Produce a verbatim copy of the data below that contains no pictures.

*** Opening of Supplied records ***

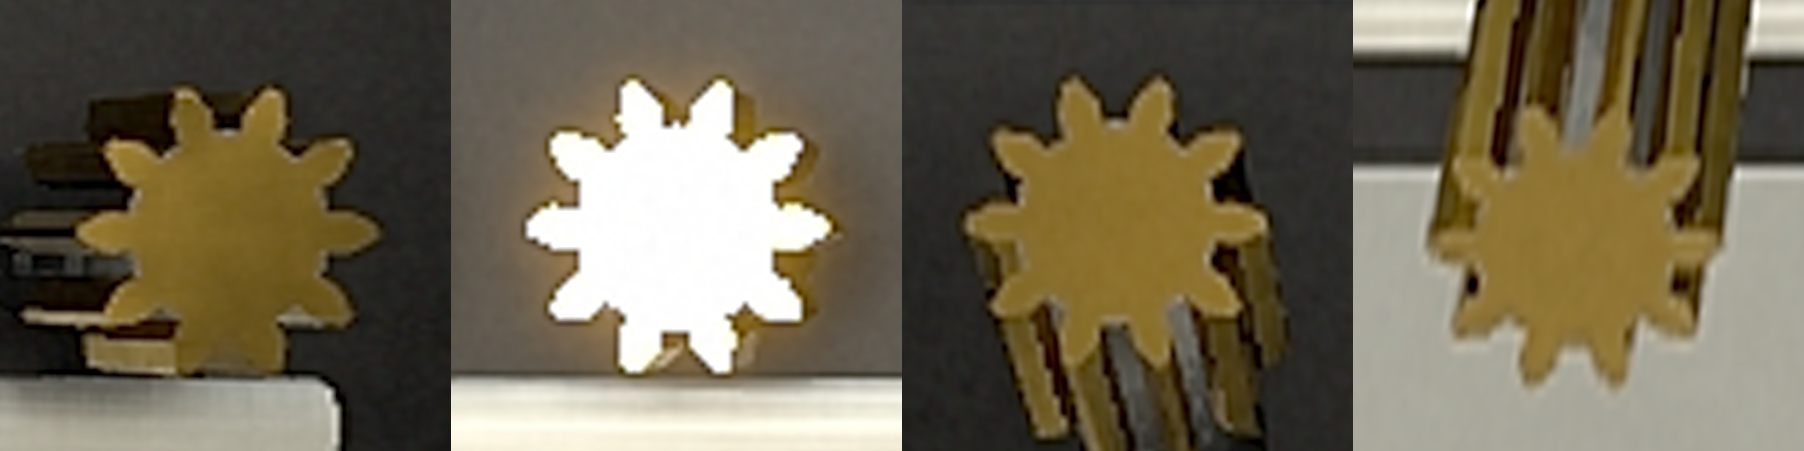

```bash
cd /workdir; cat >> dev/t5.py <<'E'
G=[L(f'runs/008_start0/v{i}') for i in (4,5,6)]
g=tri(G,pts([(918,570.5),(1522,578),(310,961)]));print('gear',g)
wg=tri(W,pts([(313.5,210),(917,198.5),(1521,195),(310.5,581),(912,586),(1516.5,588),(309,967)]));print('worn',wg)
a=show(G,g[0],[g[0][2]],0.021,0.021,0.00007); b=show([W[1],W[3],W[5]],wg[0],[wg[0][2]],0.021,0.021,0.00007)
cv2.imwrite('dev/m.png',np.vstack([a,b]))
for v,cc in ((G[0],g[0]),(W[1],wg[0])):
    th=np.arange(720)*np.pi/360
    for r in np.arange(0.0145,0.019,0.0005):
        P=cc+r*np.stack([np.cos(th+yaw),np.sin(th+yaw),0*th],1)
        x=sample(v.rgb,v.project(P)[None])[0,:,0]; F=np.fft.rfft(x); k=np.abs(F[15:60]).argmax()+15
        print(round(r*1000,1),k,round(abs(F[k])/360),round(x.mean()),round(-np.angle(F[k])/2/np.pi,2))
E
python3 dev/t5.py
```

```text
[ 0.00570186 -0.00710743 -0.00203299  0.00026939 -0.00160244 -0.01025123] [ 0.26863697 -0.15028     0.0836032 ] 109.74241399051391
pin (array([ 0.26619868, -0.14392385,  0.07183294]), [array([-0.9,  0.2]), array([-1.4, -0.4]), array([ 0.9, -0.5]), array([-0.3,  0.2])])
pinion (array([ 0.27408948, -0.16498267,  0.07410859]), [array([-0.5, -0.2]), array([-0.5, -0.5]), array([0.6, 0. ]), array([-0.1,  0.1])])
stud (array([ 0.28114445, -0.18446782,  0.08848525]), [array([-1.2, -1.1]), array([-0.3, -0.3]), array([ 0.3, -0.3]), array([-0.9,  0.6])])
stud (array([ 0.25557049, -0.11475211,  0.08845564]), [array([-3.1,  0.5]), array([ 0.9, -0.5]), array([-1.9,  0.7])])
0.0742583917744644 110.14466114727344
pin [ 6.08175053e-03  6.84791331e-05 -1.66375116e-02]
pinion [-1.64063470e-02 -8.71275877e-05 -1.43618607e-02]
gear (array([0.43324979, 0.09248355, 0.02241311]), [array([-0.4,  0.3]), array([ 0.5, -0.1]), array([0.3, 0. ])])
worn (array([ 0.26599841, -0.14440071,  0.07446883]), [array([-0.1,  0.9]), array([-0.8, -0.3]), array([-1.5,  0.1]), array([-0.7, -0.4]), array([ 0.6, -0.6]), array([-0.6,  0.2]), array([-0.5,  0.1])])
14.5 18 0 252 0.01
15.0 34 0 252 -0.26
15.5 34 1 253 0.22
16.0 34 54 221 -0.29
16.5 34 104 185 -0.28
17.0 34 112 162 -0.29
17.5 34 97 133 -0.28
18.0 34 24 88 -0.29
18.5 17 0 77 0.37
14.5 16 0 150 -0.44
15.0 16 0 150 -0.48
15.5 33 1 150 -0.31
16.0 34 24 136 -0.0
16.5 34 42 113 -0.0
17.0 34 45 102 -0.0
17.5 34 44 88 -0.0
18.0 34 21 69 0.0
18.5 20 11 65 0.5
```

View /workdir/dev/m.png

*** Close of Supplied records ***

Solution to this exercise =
```bash
cd /workdir; cat >> dev/t5.py <<'E'
G=[L(f'runs/008_start0/v{i}') for i in (4,5,6)]
g=tri(G,pts([(918,570.5),(1522,578),(310,961)]));print('gear',g)
wg=tri(W,pts([(313.5,210),(917,198.5),(1521,195),(310.5,581),(912,586),(1516.5,588),(309,967)]));print('worn',wg)
a=show(G,g[0],[g[0][2]],0.021,0.021,0.00007); b=show([W[1],W[3],W[5]],wg[0],[wg[0][2]],0.021,0.021,0.00007)
cv2.imwrite('dev/m.png',np.vstack([a,b]))
for v,cc in ((G[0],g[0]),(W[1],wg[0])):
    th=np.arange(720)*np.pi/360
    for r in np.arange(0.0145,0.019,0.0005):
        P=cc+r*np.stack([np.cos(th+yaw),np.sin(th+yaw),0*th],1)
        x=sample(v.rgb,v.project(P)[None])[0,:,0]; F=np.fft.rfft(x); k=np.abs(F[15:60]).argmax()+15
        print(round(r*1000,1),k,round(abs(F[k])/360),round(x.mean()),round(-np.angle(F[k])/2/np.pi,2))
E
python3 dev/t5.py
```

```text
[ 0.00570186 -0.00710743 -0.00203299  0.00026939 -0.00160244 -0.01025123] [ 0.26863697 -0.15028     0.0836032 ] 109.74241399051391
pin (array([ 0.26619868, -0.14392385,  0.07183294]), [array([-0.9,  0.2]), array([-1.4, -0.4]), array([ 0.9, -0.5]), array([-0.3,  0.2])])
pinion (array([ 0.27408948, -0.16498267,  0.07410859]), [array([-0.5, -0.2]), array([-0.5, -0.5]), array([0.6, 0. ]), array([-0.1,  0.1])])
stud (array([ 0.28114445, -0.18446782,  0.08848525]), [array([-1.2, -1.1]), array([-0.3, -0.3]), array([ 0.3, -0.3]), array([-0.9,  0.6])])
stud (array([ 0.25557049, -0.11475211,  0.08845564]), [array([-3.1,  0.5]), array([ 0.9, -0.5]), array([-1.9,  0.7])])
0.0742583917744644 110.14466114727344
pin [ 6.08175053e-03  6.84791331e-05 -1.66375116e-02]
pinion [-1.64063470e-02 -8.71275877e-05 -1.43618607e-02]
gear (array([0.43324979, 0.09248355, 0.02241311]), [array([-0.4,  0.3]), array([ 0.5, -0.1]), array([0.3, 0. ])])
worn (array([ 0.26599841, -0.14440071,  0.07446883]), [array([-0.1,  0.9]), array([-0.8, -0.3]), array([-1.5,  0.1]), array([-0.7, -0.4]), array([ 0.6, -0.6]), array([-0.6,  0.2]), array([-0.5,  0.1])])
14.5 18 0 252 0.01
15.0 34 0 252 -0.26
15.5 34 1 253 0.22
16.0 34 54 221 -0.29
16.5 34 104 185 -0.28
17.0 34 112 162 -0.29
17.5 34 97 133 -0.28
18.0 34 24 88 -0.29
18.5 17 0 77 0.37
14.5 16 0 150 -0.44
15.0 16 0 150 -0.48
15.5 33 1 150 -0.31
16.0 34 24 136 -0.0
16.5 34 42 113 -0.0
17.0 34 45 102 -0.0
17.5 34 44 88 -0.0
18.0 34 21 69 0.0
18.5 20 11 65 0.5
```

View /workdir/dev/m.png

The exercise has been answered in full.